Orthopedic Fracture Surgery Linked to Lost Income for Up to 5 Years

By Lisa Rapaport

February 11, 2021

(Reuters Health) - Adults who have surgery for orthopedic fractures may experience a significant reduction in individual and household wages for the next five years - and for one in five, it can be a catastrophic loss - a U.S. study suggests.

Researchers examined hospital data and state tax records for 9,997 fracture patients treated surgically at a U.S. academic trauma center between 2003 and 2014, as well as a control group based on resampled data for pre-fracture patients at least six years prior to their injury.

Pre-injury, the mean annual individual income of tax filers was $16,847 and mean household earnings were $38,501. During the five years after injury, the study subjects received a mean annual increase of $206 in Social Security benefits.

Over this same period, fracture patients experienced a mean annual loss in individual earnings of $9,865 and a mean annual reduction in household income of $5,259.

"While we did not have data on the patient's employment status or pre-injury occupation, we assume patients earning lower incomes are more likely to earn income through physical labor employment or in positions with less job security and protection," said lead study author Nathan O'Hara, a researcher in the department of orthopedics at the University of Maryland School of Medicine, in Baltimore.

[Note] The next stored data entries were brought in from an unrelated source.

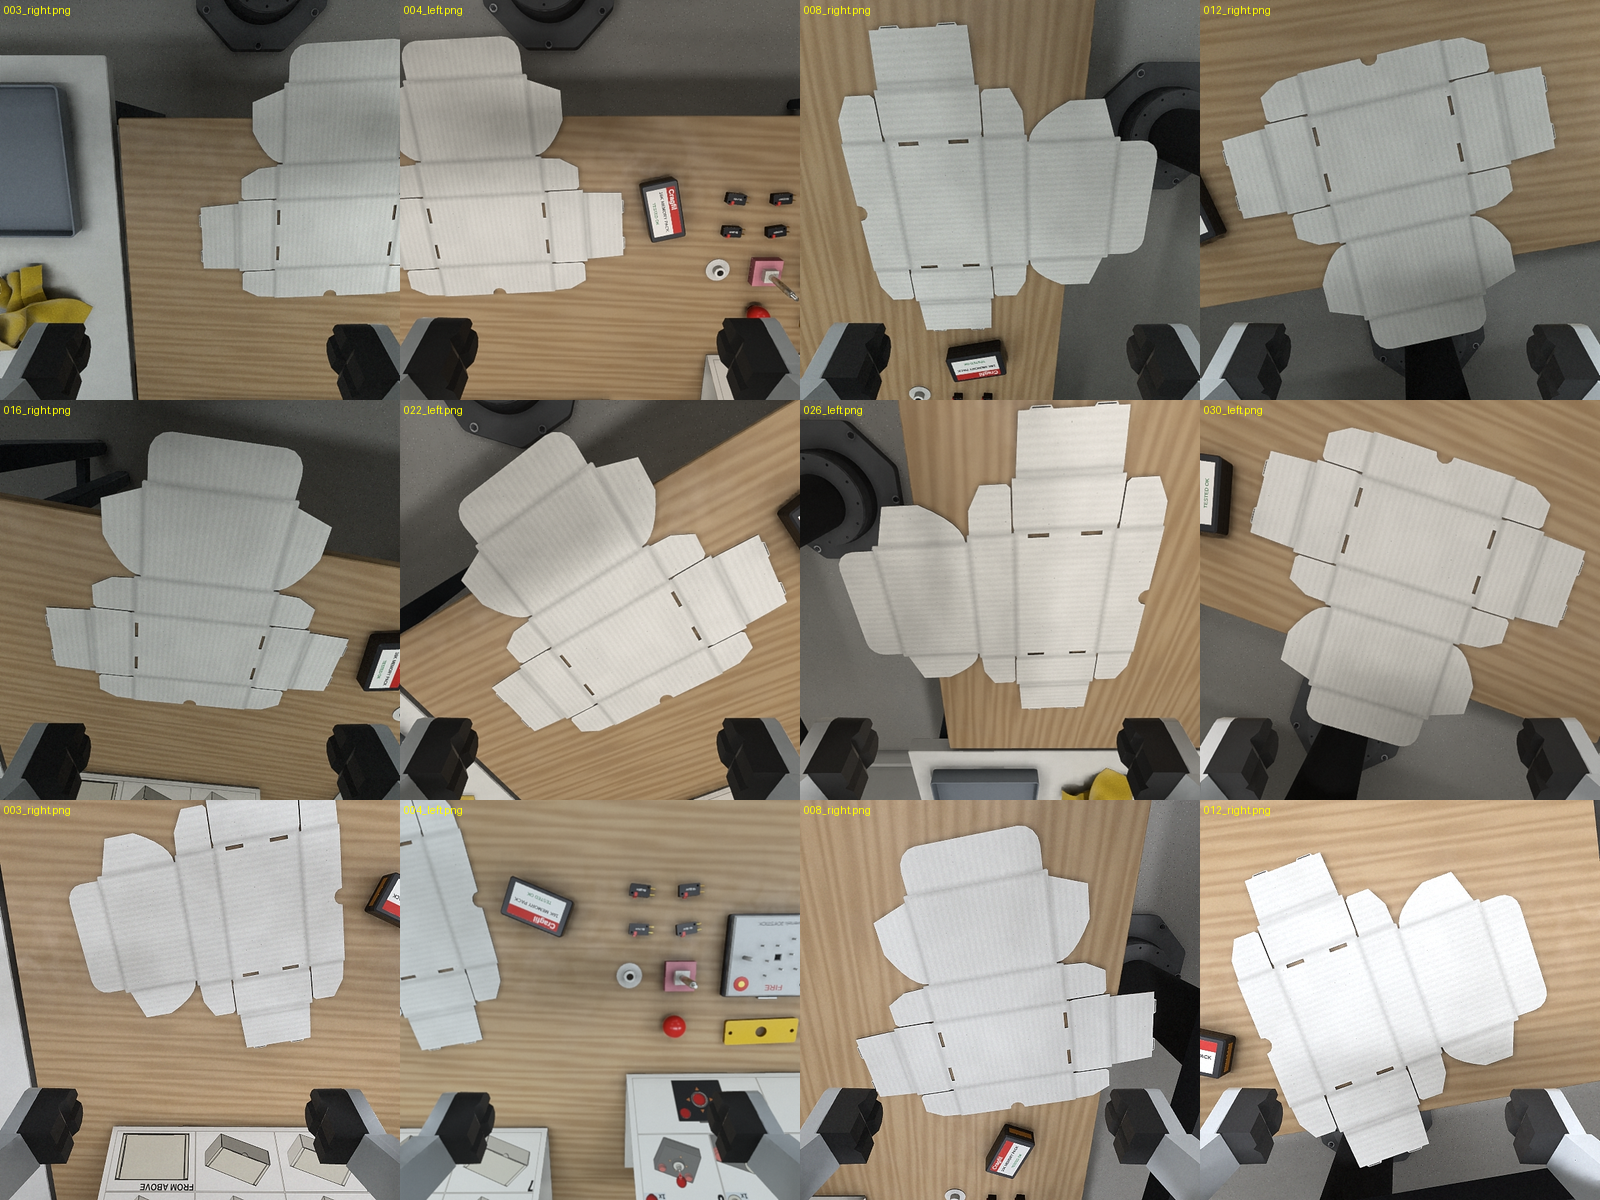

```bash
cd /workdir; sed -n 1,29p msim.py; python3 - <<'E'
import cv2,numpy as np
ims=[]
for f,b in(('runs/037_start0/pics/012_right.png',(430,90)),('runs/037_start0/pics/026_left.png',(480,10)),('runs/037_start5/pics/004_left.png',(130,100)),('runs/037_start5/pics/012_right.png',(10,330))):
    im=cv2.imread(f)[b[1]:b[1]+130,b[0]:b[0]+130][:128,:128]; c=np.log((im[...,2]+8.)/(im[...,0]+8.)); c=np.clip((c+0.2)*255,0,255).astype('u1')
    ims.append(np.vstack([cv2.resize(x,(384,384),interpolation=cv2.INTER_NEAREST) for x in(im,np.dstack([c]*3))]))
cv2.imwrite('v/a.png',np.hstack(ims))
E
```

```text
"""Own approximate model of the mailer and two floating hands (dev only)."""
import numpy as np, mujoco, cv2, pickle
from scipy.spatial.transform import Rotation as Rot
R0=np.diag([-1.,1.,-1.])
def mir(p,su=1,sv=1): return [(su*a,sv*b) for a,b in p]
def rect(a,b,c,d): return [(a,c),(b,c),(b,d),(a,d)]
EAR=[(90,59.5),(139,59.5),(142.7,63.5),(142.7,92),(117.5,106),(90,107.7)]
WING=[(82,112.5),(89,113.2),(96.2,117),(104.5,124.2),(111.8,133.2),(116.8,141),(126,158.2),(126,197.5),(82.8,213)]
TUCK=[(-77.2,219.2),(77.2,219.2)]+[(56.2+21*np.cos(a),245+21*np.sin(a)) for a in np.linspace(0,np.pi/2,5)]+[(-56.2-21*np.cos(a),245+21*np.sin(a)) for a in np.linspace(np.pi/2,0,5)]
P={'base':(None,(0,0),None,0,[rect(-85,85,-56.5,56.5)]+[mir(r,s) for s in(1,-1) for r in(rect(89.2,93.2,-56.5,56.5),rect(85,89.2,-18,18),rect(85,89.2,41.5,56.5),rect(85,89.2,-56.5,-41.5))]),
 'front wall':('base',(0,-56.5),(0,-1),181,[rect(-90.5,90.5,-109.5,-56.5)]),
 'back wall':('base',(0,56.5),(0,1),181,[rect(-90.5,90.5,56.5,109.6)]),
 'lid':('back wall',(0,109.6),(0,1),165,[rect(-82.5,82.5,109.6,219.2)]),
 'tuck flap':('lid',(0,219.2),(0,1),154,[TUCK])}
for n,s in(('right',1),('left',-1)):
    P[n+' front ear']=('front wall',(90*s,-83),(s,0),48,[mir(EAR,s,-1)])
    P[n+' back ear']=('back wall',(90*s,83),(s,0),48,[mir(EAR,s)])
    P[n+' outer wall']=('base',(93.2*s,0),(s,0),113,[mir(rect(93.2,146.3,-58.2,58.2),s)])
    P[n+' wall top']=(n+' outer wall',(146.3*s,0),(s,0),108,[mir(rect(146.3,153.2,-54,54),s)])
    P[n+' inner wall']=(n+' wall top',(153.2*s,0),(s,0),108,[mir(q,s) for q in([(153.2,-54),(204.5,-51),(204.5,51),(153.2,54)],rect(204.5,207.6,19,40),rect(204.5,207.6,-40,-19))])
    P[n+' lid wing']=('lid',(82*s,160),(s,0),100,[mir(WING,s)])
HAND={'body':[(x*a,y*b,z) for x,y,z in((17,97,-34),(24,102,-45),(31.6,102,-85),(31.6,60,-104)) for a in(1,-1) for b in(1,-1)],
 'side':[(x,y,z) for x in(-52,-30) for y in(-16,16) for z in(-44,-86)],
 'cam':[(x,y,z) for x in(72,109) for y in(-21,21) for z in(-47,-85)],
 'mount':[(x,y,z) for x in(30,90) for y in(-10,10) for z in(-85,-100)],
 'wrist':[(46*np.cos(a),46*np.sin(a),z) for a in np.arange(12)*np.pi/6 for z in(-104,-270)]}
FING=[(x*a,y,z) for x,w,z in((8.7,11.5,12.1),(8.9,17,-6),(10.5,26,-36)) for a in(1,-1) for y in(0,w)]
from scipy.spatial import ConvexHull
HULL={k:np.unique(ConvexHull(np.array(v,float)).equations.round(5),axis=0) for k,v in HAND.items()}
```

"The expected recovery time for many surgically treated fractures exceeds the duration of job protection for many individuals," O'Hara said by email. "Maintaining employment, and therefore income is likely contingent on the workplace's ability to accommodate any residual physical impairment from the injury."

Income losses were concentrated in the top three quartiles of earnings, and minimal in those with pre-injury earnings in the bottom quartile, the researchers report in JAMA Network Open.

The pre-injury risk of catastrophic wage loss was 10.5%, and this rose to 12.7% after fractures occurred. One in five patients experienced catastrophic wage loss in the two years following surgery.

Fracture patients over age 65 experienced a greater post-injury increase in Social Security benefits (161%) than those under 65 (51%).

In addition, patients with distal fractures had a greater increase in Social Security benefits (72%) than patients with proximal fractures (43%). The smallest increases in Social Security benefits went to patients with femur fractures (17%), and hand fractures (37%).

The gains in Social Security benefits, however, offset less than 10% of annual income losses, the authors note.

One limitation of the study is that self-employment income and tips or earnings from jobs earning less than $1,800 a year are not covered by the W-2 tax forms used for the analysis. As a result, many patients may have had at least some sources of income that were not included in the analysis, the study team points out.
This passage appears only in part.